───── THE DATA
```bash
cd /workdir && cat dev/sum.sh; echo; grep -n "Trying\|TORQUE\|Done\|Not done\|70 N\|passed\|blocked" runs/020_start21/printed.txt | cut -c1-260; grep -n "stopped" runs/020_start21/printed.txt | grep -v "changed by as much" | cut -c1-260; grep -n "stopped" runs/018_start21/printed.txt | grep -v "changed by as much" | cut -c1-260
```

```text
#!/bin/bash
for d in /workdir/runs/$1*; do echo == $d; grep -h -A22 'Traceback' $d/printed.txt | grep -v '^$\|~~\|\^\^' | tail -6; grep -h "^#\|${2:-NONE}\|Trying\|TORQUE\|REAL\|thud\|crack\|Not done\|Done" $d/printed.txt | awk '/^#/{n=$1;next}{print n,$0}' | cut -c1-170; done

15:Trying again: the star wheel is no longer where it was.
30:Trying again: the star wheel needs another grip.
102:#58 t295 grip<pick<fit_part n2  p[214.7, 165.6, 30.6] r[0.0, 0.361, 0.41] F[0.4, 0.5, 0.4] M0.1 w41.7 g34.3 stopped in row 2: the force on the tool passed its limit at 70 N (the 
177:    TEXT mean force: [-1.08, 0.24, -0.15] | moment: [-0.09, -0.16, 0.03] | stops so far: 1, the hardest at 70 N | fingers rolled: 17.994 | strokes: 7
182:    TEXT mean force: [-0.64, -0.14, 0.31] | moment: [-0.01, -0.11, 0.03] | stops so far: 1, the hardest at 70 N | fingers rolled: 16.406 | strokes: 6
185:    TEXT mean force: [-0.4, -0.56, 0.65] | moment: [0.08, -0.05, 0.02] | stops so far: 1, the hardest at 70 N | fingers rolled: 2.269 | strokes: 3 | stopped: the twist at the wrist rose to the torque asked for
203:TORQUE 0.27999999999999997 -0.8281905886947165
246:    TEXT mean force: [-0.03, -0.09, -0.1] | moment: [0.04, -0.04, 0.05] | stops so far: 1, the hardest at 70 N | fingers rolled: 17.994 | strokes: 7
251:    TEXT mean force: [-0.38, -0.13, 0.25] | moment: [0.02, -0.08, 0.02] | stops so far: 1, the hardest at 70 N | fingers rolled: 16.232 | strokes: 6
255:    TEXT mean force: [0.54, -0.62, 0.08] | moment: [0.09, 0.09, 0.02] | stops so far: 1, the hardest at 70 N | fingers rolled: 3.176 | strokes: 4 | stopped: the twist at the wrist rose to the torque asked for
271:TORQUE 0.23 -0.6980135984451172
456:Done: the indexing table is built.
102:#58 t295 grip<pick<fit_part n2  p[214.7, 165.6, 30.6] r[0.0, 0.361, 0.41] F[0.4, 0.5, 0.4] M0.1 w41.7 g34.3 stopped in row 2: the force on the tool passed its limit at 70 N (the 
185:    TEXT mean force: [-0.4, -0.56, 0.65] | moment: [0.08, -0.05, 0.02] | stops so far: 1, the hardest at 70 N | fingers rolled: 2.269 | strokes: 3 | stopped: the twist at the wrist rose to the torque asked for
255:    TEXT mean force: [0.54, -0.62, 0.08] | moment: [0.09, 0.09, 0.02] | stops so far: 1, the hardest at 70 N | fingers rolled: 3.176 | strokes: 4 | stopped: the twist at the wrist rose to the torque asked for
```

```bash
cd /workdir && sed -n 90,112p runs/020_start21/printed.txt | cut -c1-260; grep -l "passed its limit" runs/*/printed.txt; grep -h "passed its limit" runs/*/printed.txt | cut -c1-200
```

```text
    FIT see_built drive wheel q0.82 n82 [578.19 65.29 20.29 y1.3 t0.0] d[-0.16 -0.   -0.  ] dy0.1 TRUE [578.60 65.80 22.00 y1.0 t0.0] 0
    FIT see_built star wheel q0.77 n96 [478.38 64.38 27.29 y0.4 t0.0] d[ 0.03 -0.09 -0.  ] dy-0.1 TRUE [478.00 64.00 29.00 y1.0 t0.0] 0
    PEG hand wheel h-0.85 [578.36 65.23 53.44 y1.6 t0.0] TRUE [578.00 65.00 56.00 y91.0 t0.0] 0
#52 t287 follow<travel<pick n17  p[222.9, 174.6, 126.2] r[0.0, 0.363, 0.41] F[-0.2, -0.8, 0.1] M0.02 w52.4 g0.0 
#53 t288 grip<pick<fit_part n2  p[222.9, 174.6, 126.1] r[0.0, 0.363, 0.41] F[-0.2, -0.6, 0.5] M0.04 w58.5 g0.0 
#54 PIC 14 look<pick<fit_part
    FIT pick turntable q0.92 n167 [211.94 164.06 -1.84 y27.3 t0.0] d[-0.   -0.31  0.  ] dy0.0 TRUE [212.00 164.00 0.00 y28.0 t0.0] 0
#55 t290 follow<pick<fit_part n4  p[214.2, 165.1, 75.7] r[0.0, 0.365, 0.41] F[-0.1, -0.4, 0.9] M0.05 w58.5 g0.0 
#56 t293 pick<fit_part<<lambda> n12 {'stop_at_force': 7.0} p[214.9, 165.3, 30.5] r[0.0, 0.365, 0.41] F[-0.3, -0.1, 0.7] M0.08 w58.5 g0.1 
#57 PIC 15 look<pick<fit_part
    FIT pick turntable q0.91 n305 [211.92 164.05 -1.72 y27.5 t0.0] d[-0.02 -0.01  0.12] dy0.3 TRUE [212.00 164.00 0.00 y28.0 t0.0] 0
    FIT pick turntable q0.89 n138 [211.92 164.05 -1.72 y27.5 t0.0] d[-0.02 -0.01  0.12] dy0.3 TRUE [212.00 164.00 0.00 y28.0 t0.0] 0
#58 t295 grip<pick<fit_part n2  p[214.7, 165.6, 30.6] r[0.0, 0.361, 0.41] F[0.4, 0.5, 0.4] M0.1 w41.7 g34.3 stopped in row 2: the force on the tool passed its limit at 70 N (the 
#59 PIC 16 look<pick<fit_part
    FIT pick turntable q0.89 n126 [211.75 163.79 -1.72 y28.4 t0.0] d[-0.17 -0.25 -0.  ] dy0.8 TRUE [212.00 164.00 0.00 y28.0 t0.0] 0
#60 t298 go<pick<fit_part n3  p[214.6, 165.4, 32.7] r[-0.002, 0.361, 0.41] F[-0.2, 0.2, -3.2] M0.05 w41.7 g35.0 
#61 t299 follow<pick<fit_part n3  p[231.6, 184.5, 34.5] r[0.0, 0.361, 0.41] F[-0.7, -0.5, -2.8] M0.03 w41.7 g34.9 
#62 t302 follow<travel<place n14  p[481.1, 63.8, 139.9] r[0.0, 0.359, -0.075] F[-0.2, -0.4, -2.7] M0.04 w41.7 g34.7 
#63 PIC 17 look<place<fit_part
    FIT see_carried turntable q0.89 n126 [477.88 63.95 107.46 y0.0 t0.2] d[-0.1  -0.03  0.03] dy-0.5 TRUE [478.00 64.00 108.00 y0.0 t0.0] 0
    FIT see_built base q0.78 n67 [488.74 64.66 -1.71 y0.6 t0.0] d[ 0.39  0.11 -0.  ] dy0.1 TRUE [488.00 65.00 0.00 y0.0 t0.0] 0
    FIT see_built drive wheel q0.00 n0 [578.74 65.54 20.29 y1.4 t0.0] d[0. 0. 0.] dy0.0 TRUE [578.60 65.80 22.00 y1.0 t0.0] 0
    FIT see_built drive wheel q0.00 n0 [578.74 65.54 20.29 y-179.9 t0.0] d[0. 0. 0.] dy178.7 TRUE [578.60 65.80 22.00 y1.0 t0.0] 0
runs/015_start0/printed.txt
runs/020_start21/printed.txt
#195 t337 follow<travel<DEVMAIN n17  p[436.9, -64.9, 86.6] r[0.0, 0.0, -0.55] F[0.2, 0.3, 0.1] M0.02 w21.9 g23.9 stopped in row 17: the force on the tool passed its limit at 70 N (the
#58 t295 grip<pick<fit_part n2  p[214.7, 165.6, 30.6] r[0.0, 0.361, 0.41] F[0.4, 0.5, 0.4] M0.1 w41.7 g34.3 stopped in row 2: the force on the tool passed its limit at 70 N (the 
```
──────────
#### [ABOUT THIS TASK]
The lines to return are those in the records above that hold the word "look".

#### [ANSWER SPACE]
#54 PIC 14 look<pick<fit_part
#57 PIC 15 look<pick<fit_part
#59 PIC 16 look<pick<fit_part
#63 PIC 17 look<place<fit_part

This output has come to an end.